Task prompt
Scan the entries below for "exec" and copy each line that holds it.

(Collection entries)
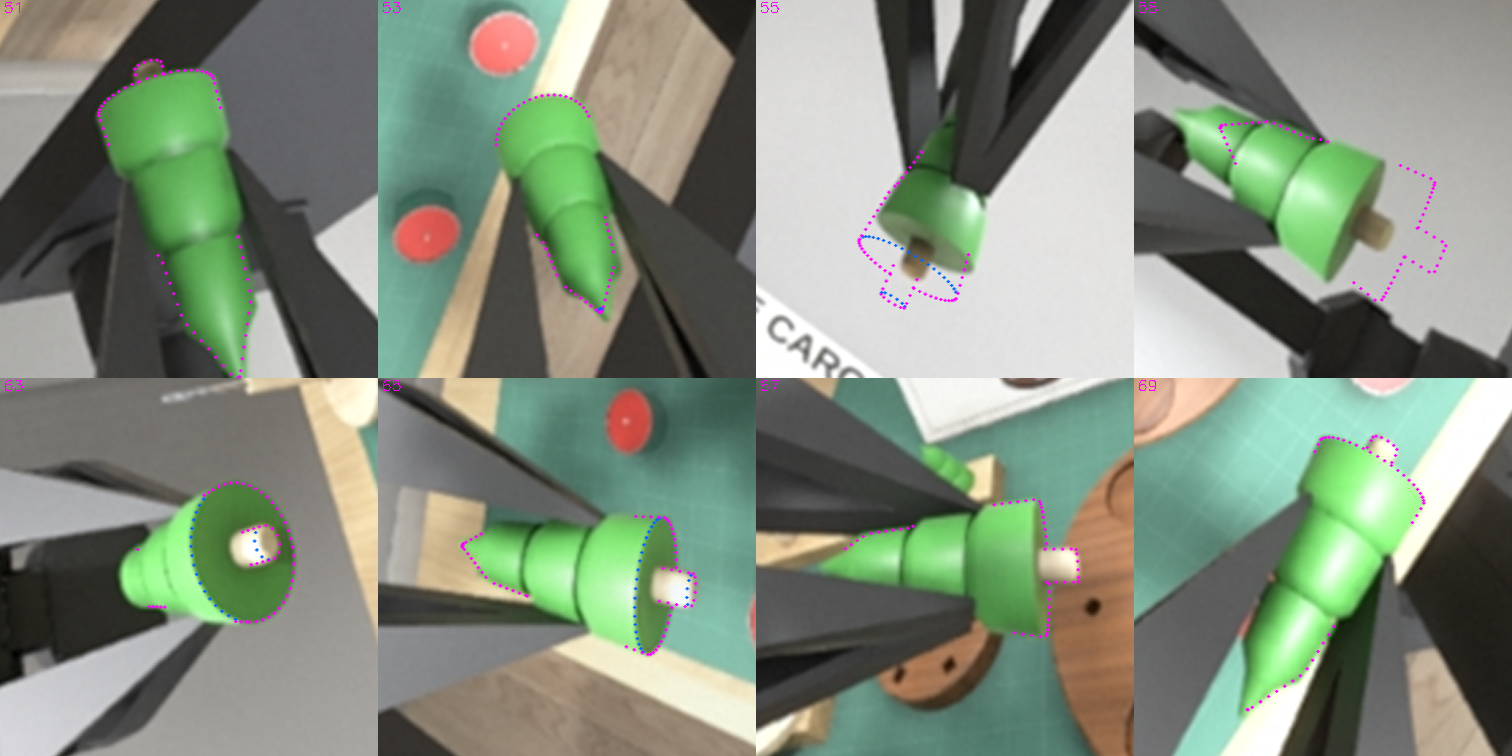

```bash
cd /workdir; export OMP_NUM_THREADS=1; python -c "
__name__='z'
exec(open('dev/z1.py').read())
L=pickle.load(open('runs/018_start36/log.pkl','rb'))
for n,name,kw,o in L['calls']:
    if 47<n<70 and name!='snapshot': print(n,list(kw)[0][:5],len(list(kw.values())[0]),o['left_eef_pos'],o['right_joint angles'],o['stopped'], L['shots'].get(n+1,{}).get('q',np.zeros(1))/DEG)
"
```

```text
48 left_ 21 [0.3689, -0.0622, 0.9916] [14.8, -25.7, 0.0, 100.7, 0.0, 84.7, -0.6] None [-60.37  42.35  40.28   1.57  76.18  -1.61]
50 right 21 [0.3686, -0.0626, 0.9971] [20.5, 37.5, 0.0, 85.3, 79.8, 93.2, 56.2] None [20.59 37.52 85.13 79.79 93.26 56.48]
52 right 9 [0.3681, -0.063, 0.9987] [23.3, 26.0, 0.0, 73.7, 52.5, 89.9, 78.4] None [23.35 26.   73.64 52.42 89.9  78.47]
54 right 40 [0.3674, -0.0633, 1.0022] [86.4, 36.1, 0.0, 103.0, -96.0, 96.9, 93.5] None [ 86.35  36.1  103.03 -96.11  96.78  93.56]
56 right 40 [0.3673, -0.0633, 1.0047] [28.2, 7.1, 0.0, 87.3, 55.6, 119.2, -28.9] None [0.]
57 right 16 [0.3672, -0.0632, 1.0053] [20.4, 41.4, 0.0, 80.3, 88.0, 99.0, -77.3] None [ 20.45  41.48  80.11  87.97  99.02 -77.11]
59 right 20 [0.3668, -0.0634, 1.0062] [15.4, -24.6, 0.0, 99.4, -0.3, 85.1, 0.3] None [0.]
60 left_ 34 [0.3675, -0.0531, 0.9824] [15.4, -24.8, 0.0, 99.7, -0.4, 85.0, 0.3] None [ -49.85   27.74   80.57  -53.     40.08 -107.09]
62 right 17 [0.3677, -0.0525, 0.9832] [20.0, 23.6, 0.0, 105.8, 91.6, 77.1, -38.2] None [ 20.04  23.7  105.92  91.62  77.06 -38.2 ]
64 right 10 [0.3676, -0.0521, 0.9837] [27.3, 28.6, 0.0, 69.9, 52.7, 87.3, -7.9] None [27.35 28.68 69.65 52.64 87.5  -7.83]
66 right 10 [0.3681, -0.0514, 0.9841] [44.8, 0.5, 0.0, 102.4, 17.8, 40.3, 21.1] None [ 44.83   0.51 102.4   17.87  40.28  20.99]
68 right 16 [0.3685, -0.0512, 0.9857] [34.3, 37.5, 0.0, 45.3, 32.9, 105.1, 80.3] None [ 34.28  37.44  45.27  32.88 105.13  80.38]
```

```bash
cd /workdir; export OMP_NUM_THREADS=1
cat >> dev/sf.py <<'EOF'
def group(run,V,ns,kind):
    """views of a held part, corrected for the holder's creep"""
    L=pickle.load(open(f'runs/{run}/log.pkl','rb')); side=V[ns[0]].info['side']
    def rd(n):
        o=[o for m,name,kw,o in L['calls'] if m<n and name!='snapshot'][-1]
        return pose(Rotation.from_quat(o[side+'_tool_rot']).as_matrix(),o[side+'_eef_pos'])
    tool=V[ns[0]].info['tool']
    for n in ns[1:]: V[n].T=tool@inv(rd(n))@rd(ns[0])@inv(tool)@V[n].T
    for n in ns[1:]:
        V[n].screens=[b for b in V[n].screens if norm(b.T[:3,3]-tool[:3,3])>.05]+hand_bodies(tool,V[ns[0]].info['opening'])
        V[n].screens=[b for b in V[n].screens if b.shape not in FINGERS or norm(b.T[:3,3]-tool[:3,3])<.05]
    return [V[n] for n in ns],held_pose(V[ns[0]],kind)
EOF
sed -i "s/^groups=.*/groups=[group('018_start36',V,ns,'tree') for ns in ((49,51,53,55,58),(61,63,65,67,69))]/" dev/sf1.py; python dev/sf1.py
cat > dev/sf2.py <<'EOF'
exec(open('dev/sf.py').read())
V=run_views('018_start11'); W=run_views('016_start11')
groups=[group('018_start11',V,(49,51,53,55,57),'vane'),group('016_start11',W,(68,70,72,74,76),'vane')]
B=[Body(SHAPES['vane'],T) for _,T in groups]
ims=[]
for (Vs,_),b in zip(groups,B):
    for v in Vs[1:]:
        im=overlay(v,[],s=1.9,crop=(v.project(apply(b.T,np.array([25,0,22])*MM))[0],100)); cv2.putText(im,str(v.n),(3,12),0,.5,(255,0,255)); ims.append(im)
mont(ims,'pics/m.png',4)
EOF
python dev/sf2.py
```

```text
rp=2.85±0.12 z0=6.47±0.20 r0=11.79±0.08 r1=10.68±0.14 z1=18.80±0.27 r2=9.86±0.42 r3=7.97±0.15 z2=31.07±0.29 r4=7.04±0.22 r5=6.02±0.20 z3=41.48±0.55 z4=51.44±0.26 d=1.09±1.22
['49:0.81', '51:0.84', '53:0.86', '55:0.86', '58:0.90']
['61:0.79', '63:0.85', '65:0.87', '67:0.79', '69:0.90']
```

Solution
exec(open('dev/z1.py').read())
exec(open('dev/sf.py').read())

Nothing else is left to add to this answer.